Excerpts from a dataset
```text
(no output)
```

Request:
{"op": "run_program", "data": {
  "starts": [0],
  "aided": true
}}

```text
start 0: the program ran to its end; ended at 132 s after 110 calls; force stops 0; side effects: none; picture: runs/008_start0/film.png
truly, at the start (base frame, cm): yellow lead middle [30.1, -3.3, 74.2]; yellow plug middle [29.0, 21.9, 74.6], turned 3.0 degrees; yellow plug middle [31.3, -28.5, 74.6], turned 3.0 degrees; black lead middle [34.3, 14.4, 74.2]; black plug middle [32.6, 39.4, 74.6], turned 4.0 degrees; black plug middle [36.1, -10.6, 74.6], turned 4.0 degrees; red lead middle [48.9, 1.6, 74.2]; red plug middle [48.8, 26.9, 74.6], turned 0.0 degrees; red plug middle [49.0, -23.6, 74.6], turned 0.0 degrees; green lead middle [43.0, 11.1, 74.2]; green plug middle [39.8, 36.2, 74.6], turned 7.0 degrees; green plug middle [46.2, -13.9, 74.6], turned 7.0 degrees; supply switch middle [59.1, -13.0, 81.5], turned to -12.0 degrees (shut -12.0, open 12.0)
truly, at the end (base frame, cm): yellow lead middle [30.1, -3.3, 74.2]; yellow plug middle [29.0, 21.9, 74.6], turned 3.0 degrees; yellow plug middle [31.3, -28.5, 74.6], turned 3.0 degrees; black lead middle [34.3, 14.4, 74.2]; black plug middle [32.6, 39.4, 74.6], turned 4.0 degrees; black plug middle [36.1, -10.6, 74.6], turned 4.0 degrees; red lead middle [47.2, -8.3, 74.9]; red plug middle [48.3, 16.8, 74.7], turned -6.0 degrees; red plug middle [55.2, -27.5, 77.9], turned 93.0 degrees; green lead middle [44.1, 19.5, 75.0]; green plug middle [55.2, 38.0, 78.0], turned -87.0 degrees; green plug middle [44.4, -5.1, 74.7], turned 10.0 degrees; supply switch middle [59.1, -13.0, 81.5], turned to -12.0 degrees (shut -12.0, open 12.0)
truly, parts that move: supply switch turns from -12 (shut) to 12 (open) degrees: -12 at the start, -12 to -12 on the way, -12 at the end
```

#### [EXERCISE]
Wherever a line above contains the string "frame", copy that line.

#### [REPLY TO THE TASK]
truly, at the start (base frame, cm): yellow lead middle [30.1, -3.3, 74.2]; yellow plug middle [29.0, 21.9, 74.6], turned 3.0 degrees; yellow plug middle [31.3, -28.5, 74.6], turned 3.0 degrees; black lead middle [34.3, 14.4, 74.2]; black plug middle [32.6, 39.4, 74.6], turned 4.0 degrees; black plug middle [36.1, -10.6, 74.6], turned 4.0 degrees; red lead middle [48.9, 1.6, 74.2]; red plug middle [48.8, 26.9, 74.6], turned 0.0 degrees; red plug middle [49.0, -23.6, 74.6], turned 0.0 degrees; green lead middle [43.0, 11.1, 74.2]; green plug middle [39.8, 36.2, 74.6], turned 7.0 degrees; green plug middle [46.2, -13.9, 74.6], turned 7.0 degrees; supply switch middle [59.1, -13.0, 81.5], turned to -12.0 degrees (shut -12.0, open 12.0)
truly, at the end (base frame, cm): yellow lead middle [30.1, -3.3, 74.2]; yellow plug middle [29.0, 21.9, 74.6], turned 3.0 degrees; yellow plug middle [31.3, -28.5, 74.6], turned 3.0 degrees; black lead middle [34.3, 14.4, 74.2]; black plug middle [32.6, 39.4, 74.6], turned 4.0 degrees; black plug middle [36.1, -10.6, 74.6], turned 4.0 degrees; red lead middle [47.2, -8.3, 74.9]; red plug middle [48.3, 16.8, 74.7], turned -6.0 degrees; red plug middle [55.2, -27.5, 77.9], turned 93.0 degrees; green lead middle [44.1, 19.5, 75.0]; green plug middle [55.2, 38.0, 78.0], turned -87.0 degrees; green plug middle [44.4, -5.1, 74.7], turned 10.0 degrees; supply switch middle [59.1, -13.0, 81.5], turned to -12.0 degrees (shut -12.0, open 12.0)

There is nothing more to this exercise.